Laudato Si, was ghostwritten by Argentinian Victor Manuel Fernandez, the church’s new doctrinal chief (the role held by Joseph Ratzinger under Pope John Paul II). Archbishop Fernandez, famous for his erotic long-form poem, The Art of Kissing, Heal Me with Your Mouth, will be promoted to cardinal on September 30.

In a recent statement, Holy See press office director Matteo Bruni said the updated version of Laudato Si will focus on the recent extreme weather events and catastrophes affecting people on five continents. The original encyclical was a radical vindication of extreme green-left attitudes, largely rejecting the role of markets and technology, including trade in carbon credits, in finding solutions to climate change. It demanded “ecological conversion’’ and “enforceable international agreements’’ on environmental issues. A “’decrease in the pace of production and consumption” could lead to a better form of progress, he argued. “The time has come to accept decreased growth in some parts of the world.”

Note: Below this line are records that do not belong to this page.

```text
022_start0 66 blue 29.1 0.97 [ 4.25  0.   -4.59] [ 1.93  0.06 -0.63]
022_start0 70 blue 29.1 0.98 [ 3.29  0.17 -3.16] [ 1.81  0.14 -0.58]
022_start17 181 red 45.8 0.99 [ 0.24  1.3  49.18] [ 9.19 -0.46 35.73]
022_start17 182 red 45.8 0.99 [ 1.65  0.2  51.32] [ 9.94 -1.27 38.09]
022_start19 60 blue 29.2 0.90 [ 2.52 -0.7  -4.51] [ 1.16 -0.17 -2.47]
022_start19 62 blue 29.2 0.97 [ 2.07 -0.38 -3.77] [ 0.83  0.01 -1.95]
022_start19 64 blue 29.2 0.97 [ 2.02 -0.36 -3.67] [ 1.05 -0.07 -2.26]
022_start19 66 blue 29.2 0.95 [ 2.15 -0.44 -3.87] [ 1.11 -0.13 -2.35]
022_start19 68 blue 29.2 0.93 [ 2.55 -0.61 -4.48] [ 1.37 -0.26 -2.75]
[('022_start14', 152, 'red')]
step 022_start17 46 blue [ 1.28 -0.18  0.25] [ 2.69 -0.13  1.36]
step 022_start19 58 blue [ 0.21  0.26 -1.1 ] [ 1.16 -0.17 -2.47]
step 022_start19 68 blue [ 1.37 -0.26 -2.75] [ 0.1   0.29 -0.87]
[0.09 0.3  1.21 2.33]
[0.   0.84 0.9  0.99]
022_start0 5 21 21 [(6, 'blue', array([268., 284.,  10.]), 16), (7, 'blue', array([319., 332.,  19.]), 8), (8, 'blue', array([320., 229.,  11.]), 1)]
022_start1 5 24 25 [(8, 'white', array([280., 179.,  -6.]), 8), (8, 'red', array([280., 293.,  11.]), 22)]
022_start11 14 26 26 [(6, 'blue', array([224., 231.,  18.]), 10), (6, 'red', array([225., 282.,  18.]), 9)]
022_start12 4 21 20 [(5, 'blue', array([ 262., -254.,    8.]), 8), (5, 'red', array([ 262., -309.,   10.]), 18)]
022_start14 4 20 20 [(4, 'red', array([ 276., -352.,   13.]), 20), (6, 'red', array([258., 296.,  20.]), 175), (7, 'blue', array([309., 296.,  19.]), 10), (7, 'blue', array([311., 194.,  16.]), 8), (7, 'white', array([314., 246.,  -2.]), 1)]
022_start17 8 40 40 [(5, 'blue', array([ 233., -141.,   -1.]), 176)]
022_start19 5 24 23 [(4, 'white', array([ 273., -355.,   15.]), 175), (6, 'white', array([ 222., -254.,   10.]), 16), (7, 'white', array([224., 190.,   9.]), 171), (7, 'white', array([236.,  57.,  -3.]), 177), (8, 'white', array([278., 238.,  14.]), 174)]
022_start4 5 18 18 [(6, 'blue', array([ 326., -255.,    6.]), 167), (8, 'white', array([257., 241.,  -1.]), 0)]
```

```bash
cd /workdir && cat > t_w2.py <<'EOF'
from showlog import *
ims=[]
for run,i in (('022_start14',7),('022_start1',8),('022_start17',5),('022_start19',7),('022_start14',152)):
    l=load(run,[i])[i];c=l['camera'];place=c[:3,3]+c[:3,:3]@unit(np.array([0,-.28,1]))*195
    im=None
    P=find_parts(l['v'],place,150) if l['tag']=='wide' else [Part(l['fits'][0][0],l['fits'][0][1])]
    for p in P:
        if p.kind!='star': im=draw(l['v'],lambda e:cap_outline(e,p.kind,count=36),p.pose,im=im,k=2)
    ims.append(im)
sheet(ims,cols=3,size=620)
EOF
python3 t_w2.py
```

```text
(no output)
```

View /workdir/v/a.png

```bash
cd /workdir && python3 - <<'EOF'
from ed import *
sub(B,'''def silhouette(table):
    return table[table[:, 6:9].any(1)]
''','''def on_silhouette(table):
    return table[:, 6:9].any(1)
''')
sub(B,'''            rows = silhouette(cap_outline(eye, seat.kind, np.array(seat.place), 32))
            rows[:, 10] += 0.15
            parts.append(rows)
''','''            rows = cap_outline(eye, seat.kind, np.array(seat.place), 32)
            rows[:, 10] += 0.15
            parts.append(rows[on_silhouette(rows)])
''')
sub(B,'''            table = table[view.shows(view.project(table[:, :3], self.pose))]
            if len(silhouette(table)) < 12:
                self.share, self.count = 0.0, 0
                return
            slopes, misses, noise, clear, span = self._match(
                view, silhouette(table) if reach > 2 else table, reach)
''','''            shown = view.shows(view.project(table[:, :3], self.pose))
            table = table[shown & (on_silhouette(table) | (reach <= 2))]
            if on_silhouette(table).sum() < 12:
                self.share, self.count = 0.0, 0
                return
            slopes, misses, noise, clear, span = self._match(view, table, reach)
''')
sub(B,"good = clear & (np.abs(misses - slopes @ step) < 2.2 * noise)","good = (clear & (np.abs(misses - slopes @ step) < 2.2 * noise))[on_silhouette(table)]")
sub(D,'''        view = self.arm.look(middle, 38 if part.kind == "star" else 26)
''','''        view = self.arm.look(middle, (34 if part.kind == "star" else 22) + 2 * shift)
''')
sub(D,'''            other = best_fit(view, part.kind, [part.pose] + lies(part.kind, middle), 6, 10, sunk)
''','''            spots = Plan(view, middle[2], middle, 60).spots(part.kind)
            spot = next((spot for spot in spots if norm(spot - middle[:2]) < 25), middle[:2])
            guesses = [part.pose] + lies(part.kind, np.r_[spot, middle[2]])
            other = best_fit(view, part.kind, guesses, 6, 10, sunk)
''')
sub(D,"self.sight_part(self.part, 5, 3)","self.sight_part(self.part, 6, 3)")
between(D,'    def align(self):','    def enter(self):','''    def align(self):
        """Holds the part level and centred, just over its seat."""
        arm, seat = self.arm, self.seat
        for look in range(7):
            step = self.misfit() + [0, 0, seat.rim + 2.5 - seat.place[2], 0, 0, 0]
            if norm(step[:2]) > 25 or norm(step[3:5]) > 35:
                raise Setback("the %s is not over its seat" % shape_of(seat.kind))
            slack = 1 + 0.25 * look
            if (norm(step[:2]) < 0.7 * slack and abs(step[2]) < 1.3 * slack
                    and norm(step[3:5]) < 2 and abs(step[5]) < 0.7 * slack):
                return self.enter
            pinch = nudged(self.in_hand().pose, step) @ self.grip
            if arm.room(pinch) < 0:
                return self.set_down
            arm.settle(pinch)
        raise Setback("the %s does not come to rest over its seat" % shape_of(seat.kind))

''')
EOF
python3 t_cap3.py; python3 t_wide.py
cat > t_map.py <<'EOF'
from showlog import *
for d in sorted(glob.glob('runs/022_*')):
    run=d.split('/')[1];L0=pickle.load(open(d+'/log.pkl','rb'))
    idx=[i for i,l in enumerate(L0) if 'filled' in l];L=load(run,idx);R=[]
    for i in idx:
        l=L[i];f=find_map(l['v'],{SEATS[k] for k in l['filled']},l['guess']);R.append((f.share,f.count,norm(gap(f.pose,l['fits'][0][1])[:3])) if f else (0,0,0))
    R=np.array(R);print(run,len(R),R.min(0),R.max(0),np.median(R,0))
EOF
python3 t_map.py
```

Next month’s Synod will be followed by a second Synod in October next year, which will make recommendations to the Pope. Five Australian bishops will attend: archbishops Timothy Costelloe (Perth), Anthony Fisher (Sydney) and Patrick O’Reagan (Adelaide), and bishops Shane Mackinlay (Sandhurst) and Anthony Randazzo (Broken Bay). Five lay academics and church officials will also attend.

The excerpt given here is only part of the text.